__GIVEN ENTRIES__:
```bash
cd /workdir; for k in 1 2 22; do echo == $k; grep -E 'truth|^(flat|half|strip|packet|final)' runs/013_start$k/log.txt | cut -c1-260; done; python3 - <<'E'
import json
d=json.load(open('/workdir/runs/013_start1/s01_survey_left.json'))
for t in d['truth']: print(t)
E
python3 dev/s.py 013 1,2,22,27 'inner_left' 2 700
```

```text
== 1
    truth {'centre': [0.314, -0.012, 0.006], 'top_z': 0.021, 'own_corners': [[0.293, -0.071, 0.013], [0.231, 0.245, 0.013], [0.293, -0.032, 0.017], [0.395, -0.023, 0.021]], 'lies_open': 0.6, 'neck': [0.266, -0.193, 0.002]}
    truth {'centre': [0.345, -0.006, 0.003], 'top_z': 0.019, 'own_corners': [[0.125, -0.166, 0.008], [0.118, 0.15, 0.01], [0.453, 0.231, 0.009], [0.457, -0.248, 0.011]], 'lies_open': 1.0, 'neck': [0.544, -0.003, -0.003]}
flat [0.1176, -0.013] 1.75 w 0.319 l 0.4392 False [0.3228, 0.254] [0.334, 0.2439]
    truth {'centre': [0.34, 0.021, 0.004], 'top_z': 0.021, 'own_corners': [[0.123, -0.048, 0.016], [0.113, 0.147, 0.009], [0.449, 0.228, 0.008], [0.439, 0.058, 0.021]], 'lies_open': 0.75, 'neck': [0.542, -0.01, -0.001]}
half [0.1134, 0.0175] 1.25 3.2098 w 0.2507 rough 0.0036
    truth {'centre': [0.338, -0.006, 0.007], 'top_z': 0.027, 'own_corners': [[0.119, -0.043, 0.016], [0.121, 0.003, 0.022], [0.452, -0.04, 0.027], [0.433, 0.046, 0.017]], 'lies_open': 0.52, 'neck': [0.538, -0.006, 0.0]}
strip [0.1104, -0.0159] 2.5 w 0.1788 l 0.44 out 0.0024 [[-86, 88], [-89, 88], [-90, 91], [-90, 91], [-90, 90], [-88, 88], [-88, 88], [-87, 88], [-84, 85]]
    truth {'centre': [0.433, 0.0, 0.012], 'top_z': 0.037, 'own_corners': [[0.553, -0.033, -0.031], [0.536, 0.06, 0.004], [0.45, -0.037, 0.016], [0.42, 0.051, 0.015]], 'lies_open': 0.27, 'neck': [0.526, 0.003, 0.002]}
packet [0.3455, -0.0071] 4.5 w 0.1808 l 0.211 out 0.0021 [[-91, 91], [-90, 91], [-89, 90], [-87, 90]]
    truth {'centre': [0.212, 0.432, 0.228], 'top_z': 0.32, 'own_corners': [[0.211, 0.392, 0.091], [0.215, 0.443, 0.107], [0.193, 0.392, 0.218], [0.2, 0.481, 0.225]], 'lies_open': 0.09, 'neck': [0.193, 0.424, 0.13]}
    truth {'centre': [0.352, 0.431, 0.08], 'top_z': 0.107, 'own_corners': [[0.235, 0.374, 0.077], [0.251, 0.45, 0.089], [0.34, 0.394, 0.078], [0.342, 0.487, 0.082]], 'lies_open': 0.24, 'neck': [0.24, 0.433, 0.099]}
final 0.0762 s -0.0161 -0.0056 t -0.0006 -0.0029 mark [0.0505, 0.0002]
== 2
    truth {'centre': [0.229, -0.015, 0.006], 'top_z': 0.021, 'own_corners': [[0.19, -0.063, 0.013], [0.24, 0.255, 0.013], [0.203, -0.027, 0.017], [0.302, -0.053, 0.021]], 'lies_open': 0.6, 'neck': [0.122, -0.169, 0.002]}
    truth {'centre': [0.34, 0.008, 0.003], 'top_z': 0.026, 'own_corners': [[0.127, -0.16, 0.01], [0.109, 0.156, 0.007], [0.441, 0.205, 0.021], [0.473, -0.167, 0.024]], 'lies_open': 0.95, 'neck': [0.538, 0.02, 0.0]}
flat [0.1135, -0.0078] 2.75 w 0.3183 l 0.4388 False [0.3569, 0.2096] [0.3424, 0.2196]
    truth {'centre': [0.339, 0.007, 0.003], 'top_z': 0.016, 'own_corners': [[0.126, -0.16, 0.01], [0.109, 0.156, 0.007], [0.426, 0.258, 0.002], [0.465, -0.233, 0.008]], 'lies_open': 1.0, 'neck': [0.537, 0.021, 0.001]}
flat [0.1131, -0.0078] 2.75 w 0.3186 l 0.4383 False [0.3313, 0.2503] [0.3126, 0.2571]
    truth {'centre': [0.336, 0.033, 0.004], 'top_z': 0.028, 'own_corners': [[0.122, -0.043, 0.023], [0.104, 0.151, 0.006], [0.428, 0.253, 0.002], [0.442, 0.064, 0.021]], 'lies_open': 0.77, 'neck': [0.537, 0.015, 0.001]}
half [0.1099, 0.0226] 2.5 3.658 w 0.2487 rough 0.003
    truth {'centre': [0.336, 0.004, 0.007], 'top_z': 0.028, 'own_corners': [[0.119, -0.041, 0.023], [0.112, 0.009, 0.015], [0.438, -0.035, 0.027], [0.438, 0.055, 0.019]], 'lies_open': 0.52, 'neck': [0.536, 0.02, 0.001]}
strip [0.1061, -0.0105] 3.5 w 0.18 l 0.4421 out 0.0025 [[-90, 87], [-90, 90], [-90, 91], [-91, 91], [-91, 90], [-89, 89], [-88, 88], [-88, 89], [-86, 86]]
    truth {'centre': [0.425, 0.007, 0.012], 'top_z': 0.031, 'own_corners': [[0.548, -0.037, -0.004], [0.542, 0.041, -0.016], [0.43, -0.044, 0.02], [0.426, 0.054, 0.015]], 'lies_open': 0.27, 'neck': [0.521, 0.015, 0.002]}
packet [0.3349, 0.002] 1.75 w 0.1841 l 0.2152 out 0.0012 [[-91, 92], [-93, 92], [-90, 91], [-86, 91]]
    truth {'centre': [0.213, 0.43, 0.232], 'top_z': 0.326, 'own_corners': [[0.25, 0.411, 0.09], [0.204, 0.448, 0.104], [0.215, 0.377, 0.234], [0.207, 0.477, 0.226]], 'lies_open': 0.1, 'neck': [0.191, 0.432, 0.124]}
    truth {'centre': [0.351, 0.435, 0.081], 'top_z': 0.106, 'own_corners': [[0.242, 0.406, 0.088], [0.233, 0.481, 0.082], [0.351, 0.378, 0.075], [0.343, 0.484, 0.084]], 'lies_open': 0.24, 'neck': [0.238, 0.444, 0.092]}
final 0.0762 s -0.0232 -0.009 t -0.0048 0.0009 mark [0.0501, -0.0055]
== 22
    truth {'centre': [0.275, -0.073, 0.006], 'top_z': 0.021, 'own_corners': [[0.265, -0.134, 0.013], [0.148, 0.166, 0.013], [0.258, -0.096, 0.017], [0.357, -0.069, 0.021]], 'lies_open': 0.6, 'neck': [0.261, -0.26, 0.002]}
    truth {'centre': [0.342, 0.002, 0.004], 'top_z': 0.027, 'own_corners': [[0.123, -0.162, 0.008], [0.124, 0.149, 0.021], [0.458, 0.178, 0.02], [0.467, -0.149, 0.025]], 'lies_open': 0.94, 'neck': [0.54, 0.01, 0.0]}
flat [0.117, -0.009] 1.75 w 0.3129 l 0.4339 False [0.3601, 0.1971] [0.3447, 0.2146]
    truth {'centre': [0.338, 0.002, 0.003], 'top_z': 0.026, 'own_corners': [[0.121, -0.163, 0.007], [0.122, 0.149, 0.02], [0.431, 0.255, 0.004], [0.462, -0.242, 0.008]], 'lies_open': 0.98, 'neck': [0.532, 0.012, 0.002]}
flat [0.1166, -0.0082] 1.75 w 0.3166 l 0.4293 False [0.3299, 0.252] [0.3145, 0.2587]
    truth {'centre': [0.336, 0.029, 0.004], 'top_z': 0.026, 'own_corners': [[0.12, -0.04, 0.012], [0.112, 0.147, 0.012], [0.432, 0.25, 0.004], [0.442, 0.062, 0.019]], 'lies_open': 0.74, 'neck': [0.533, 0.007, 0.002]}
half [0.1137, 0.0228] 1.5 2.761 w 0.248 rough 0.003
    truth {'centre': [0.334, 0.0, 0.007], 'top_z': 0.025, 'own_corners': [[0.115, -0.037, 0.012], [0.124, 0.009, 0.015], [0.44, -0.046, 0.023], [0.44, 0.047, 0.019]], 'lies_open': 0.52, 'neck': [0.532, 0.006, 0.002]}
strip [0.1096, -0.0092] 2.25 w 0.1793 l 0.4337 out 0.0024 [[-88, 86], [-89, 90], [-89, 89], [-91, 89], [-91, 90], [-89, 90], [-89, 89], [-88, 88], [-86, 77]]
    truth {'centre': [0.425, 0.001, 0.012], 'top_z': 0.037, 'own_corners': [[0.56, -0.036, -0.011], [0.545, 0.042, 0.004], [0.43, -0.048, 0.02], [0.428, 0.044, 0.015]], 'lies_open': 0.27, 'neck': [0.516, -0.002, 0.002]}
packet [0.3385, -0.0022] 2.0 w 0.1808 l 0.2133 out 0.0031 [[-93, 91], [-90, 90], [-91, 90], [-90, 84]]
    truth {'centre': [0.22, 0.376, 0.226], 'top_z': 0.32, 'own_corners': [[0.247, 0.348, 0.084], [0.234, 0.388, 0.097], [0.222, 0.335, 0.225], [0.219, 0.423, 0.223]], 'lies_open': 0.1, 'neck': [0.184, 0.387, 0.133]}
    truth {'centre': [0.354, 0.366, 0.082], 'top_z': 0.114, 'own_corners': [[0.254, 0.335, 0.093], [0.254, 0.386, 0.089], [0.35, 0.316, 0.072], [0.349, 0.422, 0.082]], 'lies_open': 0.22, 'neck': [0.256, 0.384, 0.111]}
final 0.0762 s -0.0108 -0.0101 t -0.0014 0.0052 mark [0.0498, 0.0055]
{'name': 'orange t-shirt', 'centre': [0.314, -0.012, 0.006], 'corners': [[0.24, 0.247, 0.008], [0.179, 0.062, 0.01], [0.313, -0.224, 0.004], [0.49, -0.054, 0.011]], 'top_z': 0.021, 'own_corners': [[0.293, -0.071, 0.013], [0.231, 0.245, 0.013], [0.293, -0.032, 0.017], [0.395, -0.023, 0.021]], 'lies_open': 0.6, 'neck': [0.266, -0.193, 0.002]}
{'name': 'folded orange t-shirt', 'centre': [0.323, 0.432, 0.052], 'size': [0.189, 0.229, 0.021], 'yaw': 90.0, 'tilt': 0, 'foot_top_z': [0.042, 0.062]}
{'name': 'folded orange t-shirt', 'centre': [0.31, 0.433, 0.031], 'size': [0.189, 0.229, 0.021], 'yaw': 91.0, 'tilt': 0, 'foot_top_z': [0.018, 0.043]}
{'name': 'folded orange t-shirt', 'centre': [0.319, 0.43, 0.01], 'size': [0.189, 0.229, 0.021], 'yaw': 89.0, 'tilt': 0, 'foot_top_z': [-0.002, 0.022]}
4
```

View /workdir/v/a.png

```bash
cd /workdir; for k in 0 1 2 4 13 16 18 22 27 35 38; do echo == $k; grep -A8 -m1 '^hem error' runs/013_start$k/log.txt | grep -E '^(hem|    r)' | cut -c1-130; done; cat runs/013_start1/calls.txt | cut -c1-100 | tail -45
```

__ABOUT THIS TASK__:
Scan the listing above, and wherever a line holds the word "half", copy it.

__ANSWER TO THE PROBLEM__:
cd /workdir; for k in 1 2 22; do echo == $k; grep -E 'truth|^(flat|half|strip|packet|final)' runs/013_start$k/log.txt | cut -c1-260; done; python3 - <<'E'
half [0.1134, 0.0175] 1.25 3.2098 w 0.2507 rough 0.0036
half [0.1099, 0.0226] 2.5 3.658 w 0.2487 rough 0.003
half [0.1137, 0.0228] 1.5 2.761 w 0.248 rough 0.003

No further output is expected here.